石川県七尾市で90年以上続く老舗の日本茶専門店。2024年の地震で被災し、後継者不足にも直面する中、事業承継という形で歴史ある店を残すことが決まり、20日、引き継ぎ式が行われました。
【写真を見る】能登半島地震で全壊 石川・七尾市の創業93年の国の登録有形文化財の茶店がシェアハウスとして事業承継
七尾市の一本杉通りにある創業93年の「北島屋茶店」。明治後期に建てられた店舗は国の登録有形文化財にも指定されています。
その店を1人で切り盛りするのは店主の北林昌之さん86歳。石臼を使ったお茶挽き体験は多い時に90人の予約が入るなど観光客にも人気でしたが…
北林昌之さん「ここと、この柱で助かっとる」
2024年の能登半島地震で店は全壊。2階部分の床が落ち1階にある棚が天井を支えた事でなんとか倒壊は免れましたが、地震以降、ほとんど営業ができなくなりました。
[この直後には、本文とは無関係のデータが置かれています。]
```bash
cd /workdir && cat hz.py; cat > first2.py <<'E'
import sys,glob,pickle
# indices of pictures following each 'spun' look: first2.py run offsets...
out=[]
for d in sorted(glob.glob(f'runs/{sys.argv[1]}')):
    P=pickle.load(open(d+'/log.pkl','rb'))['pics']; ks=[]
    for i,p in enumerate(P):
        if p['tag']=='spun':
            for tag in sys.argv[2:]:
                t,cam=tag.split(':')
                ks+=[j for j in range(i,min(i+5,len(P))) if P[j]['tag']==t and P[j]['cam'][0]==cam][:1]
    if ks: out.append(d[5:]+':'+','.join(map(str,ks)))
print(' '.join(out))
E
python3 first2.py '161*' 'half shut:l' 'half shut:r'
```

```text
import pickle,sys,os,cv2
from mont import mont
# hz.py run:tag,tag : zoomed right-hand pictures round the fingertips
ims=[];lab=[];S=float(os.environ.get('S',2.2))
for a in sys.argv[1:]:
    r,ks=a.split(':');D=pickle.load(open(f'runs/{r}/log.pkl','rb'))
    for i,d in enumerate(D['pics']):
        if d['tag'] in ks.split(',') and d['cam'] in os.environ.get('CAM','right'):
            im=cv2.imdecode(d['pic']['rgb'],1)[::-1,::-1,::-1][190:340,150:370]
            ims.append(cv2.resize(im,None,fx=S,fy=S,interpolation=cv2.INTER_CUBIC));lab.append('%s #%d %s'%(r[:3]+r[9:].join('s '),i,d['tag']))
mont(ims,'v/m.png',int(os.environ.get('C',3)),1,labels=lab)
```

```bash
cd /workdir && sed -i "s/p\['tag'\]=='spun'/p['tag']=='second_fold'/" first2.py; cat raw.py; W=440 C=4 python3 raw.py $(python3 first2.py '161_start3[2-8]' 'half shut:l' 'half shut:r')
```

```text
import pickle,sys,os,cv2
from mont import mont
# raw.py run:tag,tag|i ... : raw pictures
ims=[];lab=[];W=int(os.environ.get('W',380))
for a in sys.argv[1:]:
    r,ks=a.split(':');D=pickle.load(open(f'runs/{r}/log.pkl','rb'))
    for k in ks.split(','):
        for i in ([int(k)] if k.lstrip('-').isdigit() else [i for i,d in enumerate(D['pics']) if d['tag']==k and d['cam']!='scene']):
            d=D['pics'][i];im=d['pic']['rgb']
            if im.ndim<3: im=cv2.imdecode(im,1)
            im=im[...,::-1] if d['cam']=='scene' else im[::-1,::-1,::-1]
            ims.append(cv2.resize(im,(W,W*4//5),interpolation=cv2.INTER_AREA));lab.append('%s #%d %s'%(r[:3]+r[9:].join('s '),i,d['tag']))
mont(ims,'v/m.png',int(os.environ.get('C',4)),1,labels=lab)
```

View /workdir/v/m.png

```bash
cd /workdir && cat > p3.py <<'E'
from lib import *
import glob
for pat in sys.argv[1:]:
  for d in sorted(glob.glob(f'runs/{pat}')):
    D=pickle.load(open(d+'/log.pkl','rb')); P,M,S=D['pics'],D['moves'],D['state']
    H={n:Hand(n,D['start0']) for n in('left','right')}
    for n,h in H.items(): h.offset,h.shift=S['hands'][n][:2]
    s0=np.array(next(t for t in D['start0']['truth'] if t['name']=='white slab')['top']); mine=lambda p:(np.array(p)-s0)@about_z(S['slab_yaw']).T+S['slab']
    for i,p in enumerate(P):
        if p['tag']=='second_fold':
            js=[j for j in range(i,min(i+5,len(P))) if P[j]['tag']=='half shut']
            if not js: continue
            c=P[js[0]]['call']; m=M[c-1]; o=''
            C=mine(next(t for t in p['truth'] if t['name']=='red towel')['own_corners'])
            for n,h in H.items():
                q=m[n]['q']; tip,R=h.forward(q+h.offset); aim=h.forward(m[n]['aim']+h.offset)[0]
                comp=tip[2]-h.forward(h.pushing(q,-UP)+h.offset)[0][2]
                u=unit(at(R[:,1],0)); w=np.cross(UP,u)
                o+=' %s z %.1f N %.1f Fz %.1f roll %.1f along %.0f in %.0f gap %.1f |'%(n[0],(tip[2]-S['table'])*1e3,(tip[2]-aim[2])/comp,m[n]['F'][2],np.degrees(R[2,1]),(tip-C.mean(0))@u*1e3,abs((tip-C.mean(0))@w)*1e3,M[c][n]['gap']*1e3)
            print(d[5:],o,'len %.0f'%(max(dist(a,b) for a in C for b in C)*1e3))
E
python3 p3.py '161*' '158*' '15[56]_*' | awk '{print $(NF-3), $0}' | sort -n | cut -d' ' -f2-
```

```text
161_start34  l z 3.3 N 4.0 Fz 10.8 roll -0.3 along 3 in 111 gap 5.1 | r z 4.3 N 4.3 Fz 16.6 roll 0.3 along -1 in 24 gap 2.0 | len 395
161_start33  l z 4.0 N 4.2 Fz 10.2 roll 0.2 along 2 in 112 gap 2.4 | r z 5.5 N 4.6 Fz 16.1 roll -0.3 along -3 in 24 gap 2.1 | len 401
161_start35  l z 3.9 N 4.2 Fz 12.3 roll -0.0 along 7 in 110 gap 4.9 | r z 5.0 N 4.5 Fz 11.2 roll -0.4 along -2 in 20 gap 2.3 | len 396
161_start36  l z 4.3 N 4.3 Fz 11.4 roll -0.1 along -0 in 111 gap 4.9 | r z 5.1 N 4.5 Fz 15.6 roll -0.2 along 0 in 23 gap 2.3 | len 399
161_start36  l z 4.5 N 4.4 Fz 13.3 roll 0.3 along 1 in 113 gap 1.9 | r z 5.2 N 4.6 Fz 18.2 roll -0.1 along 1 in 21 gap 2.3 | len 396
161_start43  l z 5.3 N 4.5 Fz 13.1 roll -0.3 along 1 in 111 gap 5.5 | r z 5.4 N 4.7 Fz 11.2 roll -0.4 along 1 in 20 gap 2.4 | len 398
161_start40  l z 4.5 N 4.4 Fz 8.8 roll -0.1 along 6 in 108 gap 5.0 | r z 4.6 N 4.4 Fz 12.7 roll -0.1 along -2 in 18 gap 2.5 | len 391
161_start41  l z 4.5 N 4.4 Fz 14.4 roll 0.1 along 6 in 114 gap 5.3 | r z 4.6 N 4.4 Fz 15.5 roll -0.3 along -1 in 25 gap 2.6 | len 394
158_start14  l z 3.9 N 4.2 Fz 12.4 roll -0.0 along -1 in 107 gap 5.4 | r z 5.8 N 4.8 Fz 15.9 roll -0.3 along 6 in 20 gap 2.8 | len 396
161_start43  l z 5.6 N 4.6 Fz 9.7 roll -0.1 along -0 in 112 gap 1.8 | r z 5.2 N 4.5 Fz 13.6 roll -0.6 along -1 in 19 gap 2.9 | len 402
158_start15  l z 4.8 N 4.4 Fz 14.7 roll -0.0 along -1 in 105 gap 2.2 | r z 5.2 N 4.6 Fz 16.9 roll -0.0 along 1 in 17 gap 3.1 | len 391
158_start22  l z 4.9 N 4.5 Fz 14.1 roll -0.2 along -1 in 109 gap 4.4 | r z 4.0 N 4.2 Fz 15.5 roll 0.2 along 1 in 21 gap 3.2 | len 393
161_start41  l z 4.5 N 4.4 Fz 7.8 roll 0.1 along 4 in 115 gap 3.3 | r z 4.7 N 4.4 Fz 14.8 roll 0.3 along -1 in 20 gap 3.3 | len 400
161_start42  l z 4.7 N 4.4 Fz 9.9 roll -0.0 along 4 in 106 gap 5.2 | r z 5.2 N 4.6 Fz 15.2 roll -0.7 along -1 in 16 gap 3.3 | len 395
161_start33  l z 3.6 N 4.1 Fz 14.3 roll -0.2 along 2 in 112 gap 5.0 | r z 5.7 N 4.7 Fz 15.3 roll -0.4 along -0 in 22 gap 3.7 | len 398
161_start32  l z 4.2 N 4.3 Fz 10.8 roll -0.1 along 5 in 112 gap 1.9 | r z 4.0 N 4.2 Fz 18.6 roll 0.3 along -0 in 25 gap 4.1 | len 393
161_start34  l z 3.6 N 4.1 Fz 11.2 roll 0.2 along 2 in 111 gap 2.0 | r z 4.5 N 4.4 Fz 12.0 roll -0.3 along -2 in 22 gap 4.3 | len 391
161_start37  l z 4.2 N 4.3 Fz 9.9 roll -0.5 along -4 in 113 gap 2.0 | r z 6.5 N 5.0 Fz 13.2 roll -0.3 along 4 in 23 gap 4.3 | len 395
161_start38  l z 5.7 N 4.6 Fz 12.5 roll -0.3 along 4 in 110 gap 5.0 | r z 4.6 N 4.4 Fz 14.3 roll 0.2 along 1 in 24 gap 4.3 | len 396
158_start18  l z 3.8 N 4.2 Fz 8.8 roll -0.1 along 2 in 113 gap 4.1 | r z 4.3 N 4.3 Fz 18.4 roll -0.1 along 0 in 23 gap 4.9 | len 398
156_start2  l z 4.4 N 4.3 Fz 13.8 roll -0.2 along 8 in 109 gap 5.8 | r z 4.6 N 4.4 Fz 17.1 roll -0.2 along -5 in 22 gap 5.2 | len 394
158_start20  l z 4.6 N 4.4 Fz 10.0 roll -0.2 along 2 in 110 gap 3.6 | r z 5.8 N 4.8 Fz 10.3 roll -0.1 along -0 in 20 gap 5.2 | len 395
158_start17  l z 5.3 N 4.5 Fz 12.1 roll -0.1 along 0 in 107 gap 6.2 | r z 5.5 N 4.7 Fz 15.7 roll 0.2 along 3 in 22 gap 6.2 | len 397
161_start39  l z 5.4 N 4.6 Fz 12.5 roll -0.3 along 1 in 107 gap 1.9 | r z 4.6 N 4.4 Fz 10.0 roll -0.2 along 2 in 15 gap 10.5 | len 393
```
北林さん(事業継承を思った理由)「これ(店が)朽ちてかたがったりしたら通りの皆さんに迷惑をかける。みんなに迷惑をかけるもんで、登録文化財でもあるもんで、残せればよいなと思って」
息子を5年前に亡くし、自身も86歳と高齢の北林さん。地元の商工会議所や市などに事業を引き継ぎたいと相談したところ、能登地区で事業承継に取り組む「ノトツグ」が北島屋茶店を引き継ぐ事になりました。
■「いつまでも頭に残っていたから。何とかならんかなと正味考えていた」
北林さん「ホッとしたわいね。なんせいつまでも頭に残っていたから、ポックリいったら最後まで言われたら困るなと、何とかならんかなと正味考えていた。こんな良い話が来るとは思わなかった」
そして20日、スーツに身を包み、引き継ぎ式に出席した北林さん。ノトツグのメンバーや、再建をサポートする地元商工会や金融機関など大勢の人が集まりました。
北林さん「北島屋茶店もノトツグさんのおかげで全部残る。これもひとえに、皆さんのおかげ」
ノトツグは、築120年以上の歴史ある建物を再建し、北島屋の屋号や抹茶挽き体験を残しながら、新たにシェアハウスとしても活用することにしています。
ノトツグ・友田景代表「街並みを残すという事は、一旦壊すと難しいと思うので、街並みの良さ、一本杉の良さを残しながら、次の世代にどうやって残すのかを考えていますので・先を見据えながらどういう風に引き継いでいくのか凄い長い目線で考えていきたい」
北島屋茶店は2026年11月から改修工事を行い、2027年春から夏を目途に茶屋とシェアハウスとして営業を再開する予定です。